The Seven Daughters of Eve

25 Jul

Since I am currently writing the longest essay of my life, I am skimming through a lot of books these days.  Most of them are on some obscure aspect of my thesis topic (for instance, Neanderthals, tools, and the ways that Neanderthals used tools), but occasionally I come across things that a layperson such as yourself would actually be interested in.

The Seven Daughters of Eve is one of those books.  Written by a professor of human genetics, it’s his first person account of how he came to learn that all Europeans are descended from just 7 women.  It’s surprisingly readable for such a dry-sounding subject, and fascinating on top of it – especially if you are interested in women’s contribution to history.  Dr. Sykes uses mitochondrial DNA , which can only be passed through the mother.  (These kinds of tracings can also be done with Y-chromosomes, which only pass from father to son.)  He does his best, too, to bring these women to life in 7 individual chapters.  Though he’s not the best storyteller in the world, I couldn’t help but like the fact that he felt compelled to name these women and try to include something about their lives.
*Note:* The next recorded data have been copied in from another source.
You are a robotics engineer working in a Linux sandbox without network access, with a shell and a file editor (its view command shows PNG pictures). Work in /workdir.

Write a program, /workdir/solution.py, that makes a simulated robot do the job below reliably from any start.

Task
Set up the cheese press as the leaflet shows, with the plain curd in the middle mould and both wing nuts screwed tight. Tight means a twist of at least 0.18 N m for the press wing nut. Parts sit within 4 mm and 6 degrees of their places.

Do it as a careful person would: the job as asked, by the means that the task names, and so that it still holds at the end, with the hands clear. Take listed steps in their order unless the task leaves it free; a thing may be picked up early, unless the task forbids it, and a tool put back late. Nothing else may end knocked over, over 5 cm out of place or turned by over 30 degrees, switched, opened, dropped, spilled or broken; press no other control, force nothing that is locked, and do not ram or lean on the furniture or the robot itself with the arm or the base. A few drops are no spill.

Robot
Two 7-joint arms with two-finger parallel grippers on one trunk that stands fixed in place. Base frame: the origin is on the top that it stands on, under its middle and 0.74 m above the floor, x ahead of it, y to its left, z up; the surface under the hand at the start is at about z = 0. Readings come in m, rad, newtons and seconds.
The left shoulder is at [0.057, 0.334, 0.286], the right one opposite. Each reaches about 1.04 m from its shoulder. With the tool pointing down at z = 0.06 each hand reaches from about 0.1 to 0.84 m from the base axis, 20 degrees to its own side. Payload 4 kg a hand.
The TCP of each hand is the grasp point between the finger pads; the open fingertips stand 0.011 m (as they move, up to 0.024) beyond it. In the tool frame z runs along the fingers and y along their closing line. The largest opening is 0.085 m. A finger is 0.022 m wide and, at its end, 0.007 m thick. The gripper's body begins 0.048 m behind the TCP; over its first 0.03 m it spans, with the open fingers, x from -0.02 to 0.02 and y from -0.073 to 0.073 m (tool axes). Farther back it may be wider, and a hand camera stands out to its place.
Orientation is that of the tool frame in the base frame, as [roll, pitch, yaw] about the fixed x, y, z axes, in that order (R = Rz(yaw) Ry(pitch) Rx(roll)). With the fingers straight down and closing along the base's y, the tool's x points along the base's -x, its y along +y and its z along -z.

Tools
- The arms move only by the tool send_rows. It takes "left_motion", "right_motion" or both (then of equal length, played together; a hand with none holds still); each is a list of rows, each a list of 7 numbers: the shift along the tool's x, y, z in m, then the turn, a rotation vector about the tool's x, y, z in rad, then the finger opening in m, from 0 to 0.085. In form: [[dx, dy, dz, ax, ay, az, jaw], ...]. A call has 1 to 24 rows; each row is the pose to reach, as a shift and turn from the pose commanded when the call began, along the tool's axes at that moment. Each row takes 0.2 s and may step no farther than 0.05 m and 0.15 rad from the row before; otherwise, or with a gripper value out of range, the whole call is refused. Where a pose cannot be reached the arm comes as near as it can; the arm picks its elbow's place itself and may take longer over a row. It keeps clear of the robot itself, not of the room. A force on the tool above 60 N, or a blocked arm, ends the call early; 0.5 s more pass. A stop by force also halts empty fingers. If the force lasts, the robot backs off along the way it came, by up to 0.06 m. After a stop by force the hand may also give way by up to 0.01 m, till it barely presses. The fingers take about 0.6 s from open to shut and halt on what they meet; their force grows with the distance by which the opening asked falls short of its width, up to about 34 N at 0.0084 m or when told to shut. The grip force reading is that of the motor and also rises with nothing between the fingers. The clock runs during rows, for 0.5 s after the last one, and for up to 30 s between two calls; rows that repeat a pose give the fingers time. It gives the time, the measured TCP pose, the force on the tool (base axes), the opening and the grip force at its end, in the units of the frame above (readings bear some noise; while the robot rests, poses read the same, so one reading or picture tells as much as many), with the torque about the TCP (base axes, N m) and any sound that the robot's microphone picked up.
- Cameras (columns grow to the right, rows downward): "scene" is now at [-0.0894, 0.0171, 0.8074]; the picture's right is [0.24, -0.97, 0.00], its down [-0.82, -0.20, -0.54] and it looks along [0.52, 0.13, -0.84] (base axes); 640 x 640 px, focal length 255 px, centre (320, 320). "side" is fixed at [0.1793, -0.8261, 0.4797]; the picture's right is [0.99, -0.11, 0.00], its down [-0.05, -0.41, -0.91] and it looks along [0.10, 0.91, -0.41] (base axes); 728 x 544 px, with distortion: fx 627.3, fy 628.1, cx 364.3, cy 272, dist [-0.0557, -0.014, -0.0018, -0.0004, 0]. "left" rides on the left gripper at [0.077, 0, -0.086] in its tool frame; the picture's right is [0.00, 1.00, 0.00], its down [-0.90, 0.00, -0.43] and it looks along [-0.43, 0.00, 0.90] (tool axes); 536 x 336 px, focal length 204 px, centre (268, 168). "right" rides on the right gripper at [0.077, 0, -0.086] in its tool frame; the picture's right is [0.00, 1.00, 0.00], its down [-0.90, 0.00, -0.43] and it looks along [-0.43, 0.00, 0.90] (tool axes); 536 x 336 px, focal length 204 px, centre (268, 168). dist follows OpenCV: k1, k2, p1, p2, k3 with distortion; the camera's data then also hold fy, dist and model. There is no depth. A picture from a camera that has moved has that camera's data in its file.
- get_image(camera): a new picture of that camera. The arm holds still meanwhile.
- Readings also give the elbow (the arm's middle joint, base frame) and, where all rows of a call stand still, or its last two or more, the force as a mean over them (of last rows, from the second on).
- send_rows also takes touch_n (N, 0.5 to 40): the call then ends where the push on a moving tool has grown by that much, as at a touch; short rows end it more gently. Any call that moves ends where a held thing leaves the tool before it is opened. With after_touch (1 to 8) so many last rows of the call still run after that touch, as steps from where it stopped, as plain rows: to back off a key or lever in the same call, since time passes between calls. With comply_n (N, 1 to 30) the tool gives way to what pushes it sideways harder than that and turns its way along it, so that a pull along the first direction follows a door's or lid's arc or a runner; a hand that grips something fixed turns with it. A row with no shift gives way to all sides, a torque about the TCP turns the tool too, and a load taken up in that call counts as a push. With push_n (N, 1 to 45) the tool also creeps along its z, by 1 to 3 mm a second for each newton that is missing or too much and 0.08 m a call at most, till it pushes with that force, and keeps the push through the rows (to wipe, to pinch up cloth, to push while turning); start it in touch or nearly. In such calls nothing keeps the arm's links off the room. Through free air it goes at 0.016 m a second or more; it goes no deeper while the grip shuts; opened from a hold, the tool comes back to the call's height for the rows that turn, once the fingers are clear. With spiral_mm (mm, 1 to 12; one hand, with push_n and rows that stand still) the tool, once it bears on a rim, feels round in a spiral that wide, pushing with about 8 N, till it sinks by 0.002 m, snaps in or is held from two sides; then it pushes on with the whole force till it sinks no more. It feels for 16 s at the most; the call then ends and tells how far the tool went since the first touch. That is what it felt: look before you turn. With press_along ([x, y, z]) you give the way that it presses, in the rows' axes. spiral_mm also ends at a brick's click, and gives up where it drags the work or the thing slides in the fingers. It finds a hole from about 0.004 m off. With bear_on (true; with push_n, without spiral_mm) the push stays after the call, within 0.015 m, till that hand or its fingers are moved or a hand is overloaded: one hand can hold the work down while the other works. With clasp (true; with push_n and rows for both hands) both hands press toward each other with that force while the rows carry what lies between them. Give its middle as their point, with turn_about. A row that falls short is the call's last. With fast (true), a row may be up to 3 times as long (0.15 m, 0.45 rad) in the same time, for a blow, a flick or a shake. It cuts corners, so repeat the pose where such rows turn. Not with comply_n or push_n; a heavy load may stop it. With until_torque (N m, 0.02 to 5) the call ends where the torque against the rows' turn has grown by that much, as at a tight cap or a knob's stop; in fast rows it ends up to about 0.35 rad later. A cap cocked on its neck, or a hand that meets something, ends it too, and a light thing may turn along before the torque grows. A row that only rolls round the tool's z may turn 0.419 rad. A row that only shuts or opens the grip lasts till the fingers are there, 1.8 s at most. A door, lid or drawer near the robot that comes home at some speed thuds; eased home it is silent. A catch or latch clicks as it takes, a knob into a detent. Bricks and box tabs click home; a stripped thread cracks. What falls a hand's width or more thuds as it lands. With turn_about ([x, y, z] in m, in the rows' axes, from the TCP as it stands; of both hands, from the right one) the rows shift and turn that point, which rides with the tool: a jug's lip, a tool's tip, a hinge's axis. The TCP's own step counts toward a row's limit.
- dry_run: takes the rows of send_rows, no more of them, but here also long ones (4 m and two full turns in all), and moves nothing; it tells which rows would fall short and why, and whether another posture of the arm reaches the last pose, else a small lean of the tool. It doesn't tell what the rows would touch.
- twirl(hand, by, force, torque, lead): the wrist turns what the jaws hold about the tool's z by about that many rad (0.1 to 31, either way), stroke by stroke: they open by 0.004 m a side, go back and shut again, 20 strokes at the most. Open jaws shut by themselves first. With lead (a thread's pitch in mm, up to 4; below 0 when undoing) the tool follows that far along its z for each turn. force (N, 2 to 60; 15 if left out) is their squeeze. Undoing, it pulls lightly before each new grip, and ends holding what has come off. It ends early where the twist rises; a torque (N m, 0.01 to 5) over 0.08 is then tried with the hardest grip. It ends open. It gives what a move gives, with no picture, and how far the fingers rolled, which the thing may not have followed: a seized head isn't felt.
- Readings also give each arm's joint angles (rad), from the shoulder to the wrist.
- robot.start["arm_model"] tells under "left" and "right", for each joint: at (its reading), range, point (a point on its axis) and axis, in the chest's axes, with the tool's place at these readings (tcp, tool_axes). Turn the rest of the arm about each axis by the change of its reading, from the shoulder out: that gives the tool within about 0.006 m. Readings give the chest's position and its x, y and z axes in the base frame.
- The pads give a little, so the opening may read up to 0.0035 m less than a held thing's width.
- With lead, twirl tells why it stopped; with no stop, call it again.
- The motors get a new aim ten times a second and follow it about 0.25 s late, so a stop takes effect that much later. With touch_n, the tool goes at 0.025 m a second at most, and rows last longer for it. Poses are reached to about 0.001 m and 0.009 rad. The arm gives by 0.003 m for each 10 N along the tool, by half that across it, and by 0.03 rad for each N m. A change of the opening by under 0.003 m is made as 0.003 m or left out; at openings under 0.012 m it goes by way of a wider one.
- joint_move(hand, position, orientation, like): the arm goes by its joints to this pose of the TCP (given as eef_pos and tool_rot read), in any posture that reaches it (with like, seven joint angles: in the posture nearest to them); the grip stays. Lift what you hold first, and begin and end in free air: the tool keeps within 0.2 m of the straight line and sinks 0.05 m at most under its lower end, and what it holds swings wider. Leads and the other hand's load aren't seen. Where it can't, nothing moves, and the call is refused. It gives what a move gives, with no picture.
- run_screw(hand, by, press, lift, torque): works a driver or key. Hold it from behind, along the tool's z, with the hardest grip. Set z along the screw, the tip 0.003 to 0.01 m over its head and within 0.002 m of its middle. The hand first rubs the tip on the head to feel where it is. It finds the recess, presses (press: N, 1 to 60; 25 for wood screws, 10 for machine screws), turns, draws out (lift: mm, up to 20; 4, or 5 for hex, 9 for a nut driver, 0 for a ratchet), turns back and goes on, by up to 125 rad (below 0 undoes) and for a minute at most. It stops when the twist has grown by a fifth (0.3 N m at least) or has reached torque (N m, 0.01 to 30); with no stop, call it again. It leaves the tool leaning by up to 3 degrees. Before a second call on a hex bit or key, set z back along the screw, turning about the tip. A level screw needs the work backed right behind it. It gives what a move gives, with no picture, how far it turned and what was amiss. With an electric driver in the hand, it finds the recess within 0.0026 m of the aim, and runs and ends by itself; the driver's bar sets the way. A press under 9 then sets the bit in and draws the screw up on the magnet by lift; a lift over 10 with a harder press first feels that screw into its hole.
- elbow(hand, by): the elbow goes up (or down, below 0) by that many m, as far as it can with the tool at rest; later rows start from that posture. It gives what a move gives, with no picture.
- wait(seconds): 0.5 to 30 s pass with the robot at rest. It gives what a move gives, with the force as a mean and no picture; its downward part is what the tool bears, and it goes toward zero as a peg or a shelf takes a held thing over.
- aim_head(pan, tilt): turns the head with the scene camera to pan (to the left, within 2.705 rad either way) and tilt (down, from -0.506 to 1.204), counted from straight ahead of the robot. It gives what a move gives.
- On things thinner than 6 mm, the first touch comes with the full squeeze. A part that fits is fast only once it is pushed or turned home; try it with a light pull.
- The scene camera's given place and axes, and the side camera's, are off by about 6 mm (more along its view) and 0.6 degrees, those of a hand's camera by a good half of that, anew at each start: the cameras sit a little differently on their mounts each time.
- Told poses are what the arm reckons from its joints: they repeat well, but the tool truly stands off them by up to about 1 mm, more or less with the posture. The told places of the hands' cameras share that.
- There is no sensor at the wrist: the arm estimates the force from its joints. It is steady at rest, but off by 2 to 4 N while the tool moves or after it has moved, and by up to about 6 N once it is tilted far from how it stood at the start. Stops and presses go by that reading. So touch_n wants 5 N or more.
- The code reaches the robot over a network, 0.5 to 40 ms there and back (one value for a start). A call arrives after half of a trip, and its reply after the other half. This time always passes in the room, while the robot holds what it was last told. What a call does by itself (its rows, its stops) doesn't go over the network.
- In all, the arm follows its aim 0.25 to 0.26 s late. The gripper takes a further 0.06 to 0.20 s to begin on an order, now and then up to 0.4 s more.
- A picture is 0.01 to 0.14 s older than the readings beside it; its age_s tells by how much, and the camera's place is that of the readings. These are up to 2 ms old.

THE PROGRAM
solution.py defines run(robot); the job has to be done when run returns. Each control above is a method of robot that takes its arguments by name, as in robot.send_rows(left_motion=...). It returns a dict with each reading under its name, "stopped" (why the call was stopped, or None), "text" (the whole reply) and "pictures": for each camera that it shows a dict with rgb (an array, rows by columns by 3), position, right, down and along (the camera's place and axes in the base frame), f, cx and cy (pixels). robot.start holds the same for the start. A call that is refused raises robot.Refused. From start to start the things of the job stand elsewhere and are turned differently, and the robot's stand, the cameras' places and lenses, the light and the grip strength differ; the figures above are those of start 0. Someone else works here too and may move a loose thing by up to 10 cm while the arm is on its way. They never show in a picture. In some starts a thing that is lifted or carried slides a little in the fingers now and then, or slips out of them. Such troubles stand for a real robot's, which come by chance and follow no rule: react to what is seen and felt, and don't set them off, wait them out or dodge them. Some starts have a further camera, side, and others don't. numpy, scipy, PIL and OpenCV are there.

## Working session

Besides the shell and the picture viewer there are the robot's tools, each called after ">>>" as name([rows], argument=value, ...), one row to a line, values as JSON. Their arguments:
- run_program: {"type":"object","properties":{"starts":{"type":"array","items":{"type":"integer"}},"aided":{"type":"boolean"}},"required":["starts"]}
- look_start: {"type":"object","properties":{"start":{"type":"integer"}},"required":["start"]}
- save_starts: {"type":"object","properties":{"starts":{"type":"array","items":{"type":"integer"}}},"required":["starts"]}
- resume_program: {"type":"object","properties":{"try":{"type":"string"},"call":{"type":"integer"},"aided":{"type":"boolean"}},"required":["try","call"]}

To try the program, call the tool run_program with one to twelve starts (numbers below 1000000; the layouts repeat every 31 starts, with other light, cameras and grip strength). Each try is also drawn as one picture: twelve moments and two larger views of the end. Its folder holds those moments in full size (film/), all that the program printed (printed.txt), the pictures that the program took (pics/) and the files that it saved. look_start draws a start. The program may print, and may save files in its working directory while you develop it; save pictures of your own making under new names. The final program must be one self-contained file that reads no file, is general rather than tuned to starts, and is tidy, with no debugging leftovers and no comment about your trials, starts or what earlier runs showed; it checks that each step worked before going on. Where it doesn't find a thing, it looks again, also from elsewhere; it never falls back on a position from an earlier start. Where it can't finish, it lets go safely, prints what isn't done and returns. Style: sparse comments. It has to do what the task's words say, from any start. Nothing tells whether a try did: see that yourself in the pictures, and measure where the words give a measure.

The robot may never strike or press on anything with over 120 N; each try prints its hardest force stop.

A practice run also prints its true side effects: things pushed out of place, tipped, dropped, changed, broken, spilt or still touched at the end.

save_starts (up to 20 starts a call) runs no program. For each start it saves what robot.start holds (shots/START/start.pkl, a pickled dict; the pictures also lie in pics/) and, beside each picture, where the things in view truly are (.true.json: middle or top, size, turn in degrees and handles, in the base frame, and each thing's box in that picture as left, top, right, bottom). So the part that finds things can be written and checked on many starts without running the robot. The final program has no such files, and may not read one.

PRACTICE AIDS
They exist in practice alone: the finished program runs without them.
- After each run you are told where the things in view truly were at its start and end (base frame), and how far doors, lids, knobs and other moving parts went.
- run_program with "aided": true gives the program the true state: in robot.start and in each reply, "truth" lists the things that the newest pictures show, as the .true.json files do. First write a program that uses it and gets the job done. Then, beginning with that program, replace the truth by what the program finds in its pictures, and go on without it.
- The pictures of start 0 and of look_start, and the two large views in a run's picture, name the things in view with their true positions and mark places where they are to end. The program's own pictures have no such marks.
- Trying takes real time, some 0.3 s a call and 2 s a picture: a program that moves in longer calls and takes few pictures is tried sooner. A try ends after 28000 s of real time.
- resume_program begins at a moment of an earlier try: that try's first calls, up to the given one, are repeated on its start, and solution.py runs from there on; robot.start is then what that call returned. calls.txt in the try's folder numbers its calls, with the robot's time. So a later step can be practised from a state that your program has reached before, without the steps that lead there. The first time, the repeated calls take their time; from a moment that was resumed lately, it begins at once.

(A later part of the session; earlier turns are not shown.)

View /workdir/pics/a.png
I was able to pull out a little tidbit that I found interesting, too:

“The first blood transfusions were recorded in Italy in 1628, but so many people died from the severe reactions [that were caused by the lack of knowledge of different blood types] that the practice was banned there, as well as in France and England.  Though there were some experimental transfusions using lamb’s blood, notably by the English physician Richard Lower in the 1660s, the results were no better and the idea was given up for a couple of centuries.  Transfusions with human blood started up again in the middle of the nineteenth century, to combat the frequently fatal haemorrhages that occurred after childbirth, and by 1875 there had been 347 recorded transfusions.” -Brian Sykes, The Seven Daughters of Eve, p. 33

The next time you or someone you know gets a blood transfusion, think of the women of the Nineteenth Century who inspired doctors to try again.

Update: The Royal Society has recently made their archives public, so now you can read about some of the first blood transfusions ever performed.